Так вот кто в соседи мне попался! Редкостный случай! Я сразу же подумал об очерке, нет, о серии очерков, о героизме наших моряков. И начать бы с Усачева. Да, но как подступиться к капитану, как выудить у моего неразговорчивого соседа нужные сведения? Какие задать вопросы? Я торопливо набросал на бумаге план «осады». Однако все вышло по-иному. Вопросы не понадобились. А план полетел, как говорится, в трубу. Все получилось гораздо проще.

В тот вечер капитан вернулся в санаторий около десяти часов вечера. Я сидел в темноте на балконе и наслаждался тишиной и прохладой. Усачев вошел в комнату и включил свет. В парадной форме, с тяжелой капитанской фуражкой на голове, он долго молча сидел за столом, строго выпрямившись, и смотрел перед собой широко открытыми глазами. Руки его неподвижно лежали на коленях. Тень от большого козырька фуражки закрывала лицо Усачева. Потом он встал и, тяжело ступая, вышел на балкон. Меня он, видимо, не заметил. Он стоял, положив руки на поручни балкона, и всматривался в темноту, откуда доносился чуть слышный шелест листьев. Мне подумалось, что вот точно так же стоит Усачев и на капитанском мостике, спокойный и сосредоточенный, готовый встретить любую неожиданность.

Я решился подать голос.

— Добрый вечер, капитан.

Усачев стремительно повернулся.

— Вы здесь, сосед!

Он подошел к столику и сел в кресло.

— Вот, проводил свою жену, и что-то взгрустнулось мне. Знаете что, разок нарушим диету, а? Давайте выпьем немножко. У меня есть пузырек отличного шотландского виски. Как вы смотрите на это? — он с надеждой смотрел на меня.

Я кивнул.

— Смотрю положительно. Только зачем нам виски, когда у меня есть армянский коньяк! И лимончик найдется, — пообещал я.

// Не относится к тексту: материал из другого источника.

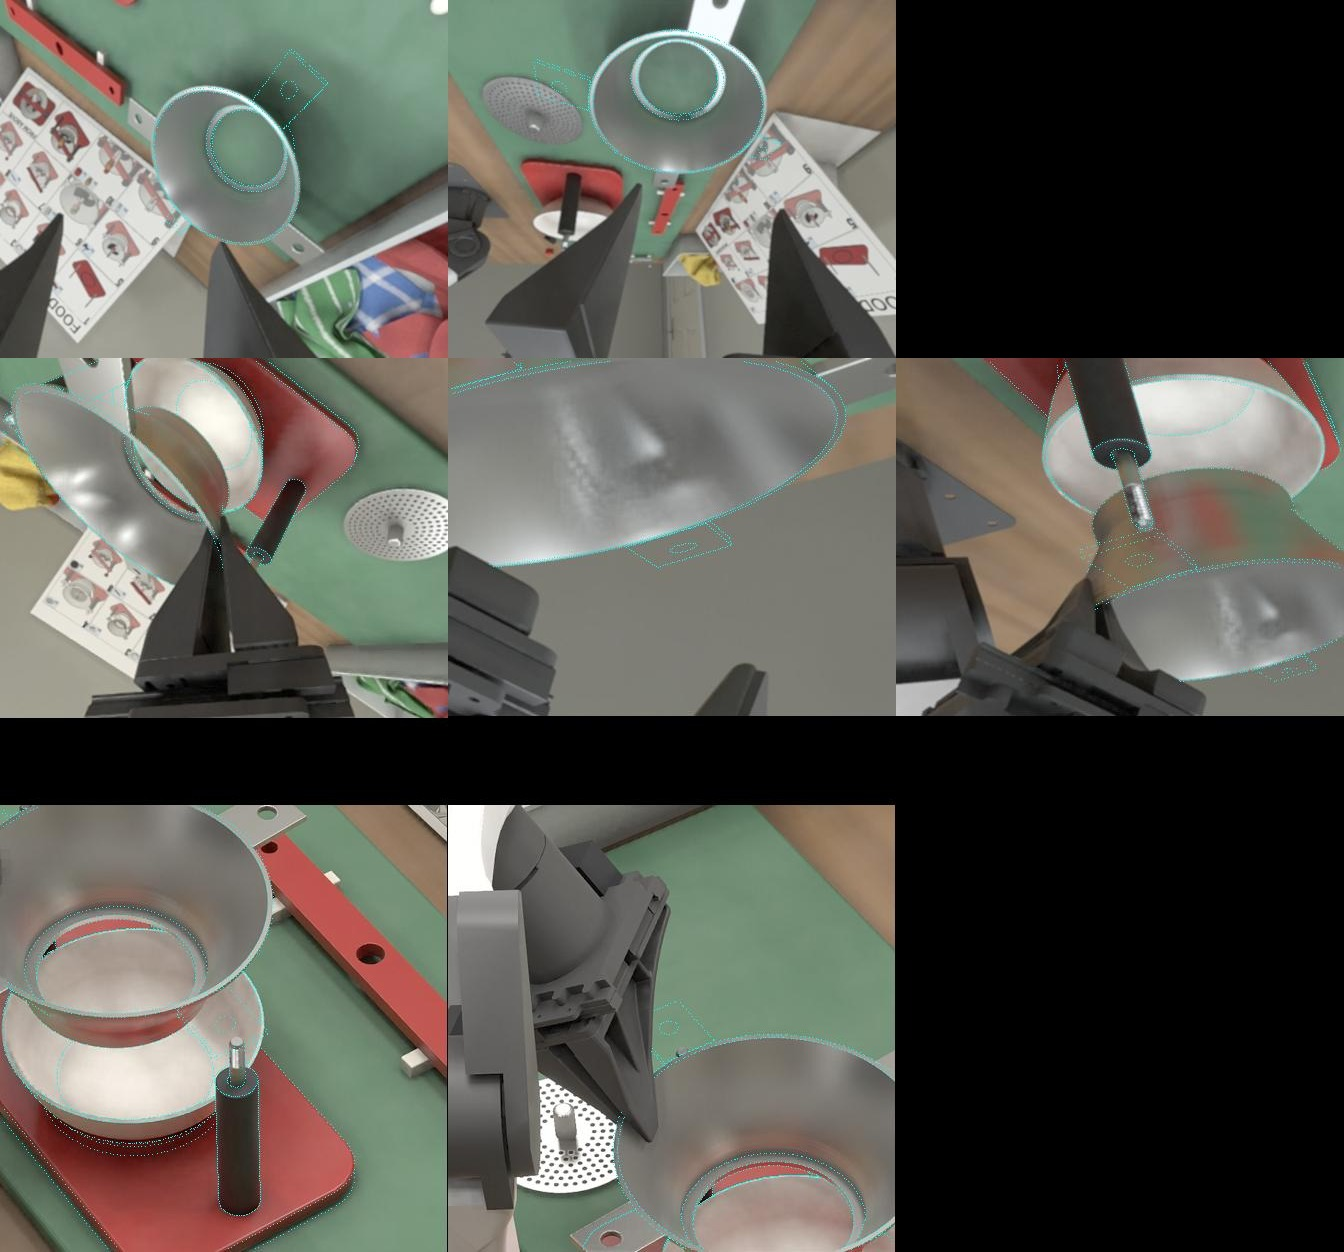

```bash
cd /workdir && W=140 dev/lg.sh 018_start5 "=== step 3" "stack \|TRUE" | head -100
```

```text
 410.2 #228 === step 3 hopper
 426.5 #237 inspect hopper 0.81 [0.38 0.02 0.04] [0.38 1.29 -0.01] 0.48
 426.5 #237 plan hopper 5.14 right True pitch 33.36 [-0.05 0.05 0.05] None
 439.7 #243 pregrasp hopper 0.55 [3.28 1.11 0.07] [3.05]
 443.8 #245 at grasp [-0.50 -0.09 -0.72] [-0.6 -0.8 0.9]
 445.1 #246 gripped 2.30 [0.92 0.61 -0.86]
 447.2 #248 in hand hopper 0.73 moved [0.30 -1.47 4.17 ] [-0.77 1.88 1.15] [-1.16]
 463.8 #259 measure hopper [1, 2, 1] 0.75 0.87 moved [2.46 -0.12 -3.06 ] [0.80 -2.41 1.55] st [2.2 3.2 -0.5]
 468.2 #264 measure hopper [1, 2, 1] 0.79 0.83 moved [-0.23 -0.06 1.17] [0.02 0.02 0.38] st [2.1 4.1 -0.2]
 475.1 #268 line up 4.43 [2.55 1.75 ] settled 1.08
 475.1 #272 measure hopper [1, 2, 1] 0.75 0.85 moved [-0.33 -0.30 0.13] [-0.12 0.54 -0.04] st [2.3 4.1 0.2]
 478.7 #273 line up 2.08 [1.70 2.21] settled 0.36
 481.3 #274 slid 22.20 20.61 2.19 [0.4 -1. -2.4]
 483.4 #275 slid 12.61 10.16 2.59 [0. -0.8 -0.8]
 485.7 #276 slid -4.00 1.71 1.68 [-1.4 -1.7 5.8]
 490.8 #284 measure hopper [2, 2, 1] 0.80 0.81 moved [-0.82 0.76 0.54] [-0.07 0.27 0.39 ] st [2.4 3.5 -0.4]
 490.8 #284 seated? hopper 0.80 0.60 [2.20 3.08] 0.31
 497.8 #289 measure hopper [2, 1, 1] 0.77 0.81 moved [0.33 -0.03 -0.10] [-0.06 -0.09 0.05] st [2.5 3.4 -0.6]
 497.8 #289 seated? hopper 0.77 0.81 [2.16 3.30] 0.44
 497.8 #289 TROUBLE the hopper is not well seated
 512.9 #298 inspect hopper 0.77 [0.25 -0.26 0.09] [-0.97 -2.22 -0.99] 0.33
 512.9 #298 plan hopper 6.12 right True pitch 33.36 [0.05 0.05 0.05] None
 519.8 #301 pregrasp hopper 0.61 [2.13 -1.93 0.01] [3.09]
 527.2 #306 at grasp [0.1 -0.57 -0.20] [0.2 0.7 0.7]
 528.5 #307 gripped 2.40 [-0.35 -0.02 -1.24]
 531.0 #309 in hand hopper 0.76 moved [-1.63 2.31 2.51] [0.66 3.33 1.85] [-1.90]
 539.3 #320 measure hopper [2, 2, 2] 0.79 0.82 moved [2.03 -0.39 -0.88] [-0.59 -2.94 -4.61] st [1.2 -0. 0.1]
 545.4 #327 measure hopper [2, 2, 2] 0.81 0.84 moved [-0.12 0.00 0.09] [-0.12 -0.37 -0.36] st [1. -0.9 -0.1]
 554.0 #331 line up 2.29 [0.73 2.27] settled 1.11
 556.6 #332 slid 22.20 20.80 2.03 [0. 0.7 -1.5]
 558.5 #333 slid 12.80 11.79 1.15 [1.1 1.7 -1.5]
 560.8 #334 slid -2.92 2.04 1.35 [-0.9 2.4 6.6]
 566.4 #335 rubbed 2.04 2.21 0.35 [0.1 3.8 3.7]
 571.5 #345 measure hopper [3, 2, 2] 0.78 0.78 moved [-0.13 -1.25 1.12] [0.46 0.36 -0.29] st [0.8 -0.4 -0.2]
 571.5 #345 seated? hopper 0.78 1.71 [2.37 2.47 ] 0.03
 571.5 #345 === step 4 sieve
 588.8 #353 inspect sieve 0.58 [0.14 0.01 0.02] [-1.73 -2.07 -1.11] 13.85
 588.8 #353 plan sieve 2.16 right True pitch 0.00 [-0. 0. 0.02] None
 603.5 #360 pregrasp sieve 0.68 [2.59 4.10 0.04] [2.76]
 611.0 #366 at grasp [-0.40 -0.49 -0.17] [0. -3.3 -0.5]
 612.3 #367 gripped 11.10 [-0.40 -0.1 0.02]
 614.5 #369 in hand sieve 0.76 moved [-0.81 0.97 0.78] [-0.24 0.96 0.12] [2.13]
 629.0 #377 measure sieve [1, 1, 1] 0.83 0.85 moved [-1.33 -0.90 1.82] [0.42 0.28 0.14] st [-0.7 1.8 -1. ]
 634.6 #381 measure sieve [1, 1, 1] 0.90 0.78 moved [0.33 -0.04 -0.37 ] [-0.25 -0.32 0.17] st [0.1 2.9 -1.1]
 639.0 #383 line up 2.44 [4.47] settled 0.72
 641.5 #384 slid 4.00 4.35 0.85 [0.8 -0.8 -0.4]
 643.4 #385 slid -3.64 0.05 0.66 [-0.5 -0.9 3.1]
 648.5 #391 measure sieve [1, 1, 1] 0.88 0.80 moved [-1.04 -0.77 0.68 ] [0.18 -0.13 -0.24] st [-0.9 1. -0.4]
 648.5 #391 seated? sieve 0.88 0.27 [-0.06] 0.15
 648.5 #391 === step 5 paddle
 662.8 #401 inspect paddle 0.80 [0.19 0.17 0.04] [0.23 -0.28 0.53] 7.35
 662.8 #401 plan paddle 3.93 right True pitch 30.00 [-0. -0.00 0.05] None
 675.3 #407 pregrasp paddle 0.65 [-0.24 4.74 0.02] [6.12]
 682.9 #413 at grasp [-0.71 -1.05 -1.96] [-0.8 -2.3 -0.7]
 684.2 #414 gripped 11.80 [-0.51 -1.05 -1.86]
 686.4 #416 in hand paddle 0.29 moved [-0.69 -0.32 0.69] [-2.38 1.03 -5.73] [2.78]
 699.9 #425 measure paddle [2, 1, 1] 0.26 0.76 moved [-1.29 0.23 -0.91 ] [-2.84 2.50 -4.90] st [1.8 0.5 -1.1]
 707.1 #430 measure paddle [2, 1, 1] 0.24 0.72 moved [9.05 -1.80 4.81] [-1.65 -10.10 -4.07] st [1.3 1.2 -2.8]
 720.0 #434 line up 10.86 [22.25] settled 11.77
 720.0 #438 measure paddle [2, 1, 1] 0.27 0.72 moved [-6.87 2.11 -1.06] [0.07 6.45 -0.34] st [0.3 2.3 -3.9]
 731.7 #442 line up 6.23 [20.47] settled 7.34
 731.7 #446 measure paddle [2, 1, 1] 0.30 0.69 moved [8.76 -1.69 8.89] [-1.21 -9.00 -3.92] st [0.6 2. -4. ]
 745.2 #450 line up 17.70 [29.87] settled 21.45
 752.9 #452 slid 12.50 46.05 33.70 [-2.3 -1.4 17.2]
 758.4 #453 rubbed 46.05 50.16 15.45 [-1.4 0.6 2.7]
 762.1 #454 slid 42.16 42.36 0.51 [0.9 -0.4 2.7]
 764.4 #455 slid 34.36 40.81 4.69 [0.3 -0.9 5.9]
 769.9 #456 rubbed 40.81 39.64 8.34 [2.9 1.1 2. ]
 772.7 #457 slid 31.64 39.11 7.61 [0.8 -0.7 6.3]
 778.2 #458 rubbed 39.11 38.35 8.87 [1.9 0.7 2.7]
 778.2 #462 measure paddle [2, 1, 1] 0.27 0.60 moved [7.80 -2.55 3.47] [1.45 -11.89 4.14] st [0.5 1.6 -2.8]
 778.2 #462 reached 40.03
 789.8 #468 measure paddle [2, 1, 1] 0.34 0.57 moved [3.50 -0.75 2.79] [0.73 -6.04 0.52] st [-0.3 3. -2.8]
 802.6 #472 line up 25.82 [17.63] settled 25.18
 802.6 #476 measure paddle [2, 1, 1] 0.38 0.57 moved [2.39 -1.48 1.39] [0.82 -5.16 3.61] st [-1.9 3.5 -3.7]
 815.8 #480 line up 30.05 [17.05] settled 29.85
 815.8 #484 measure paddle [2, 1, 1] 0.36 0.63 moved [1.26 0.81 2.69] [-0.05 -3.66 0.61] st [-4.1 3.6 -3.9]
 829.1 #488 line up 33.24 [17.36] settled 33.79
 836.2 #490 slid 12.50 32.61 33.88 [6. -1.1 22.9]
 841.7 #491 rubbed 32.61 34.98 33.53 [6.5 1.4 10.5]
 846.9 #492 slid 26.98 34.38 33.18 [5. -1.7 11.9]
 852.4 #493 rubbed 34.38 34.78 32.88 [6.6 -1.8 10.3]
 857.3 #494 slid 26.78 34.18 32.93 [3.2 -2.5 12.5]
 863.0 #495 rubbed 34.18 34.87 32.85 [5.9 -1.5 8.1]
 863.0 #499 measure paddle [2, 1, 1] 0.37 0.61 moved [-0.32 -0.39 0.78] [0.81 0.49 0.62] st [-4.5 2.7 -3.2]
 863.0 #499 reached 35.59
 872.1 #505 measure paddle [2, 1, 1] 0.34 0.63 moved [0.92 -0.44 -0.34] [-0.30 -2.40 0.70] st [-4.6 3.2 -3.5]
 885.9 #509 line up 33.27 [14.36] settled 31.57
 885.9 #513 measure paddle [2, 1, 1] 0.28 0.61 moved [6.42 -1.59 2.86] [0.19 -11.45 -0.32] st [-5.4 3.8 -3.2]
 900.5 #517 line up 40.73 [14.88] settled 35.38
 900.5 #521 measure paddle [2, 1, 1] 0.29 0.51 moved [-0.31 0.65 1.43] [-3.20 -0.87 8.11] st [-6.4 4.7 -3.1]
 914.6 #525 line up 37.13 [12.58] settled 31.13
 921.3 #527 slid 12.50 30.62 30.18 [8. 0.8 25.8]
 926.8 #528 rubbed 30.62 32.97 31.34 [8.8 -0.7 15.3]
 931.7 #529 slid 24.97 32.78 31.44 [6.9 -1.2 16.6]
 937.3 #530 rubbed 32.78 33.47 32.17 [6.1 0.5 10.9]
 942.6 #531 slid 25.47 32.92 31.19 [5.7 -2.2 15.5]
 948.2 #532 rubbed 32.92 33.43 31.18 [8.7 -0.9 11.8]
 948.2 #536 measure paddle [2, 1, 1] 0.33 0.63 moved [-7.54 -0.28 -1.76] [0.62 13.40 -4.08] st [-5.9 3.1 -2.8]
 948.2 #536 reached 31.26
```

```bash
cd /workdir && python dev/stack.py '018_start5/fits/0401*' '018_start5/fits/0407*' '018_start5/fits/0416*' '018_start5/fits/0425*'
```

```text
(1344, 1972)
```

Мы быстро организовали холостяцкий «ужин» на балконе.

— У вас что — печень или желудок не в порядке? — спросил я Усачева.

— Язва была.

— Ну, это не страшно. В крайнем случае отрежут полживота, и еще сто лет проживете, — пошутил я.

— Это меня и утешает, — рассмеялся Усачев. — Ну, да черт с ними, с болезнями. У вас нет папироски? — спросил он меня.

— Вам нельзя.

— Ничего, сегодня мне, сосед, многое можно. Сегодня у меня и радость встречи и грусть расставанья — все сразу было.

Он закурил и задумался.

Ночь была удивительно тихая. Большие холодные звезды дрожали на высоком темном небе, и в их мерцающем свете гуще проступали тени на земле.

— Какая благодать! — тихо произнес Усачев. — И тишина, вы слышите эту тишину? До звона в ушах. Так бывает на море во время густых туманов.

Я промолчал, вслушиваясь в едва уловимые звуки музыки, доносившиеся откуда-то из города с легкими дуновениями ветерка. И вдруг совершенно явственно прозвучали мощные аккорды печальной и торжественной мелодии. Мне показалось, что я знаю ее, я слышал ее десятки раз. — Вот опять зазвучали, нарастая, тревожные аккорды.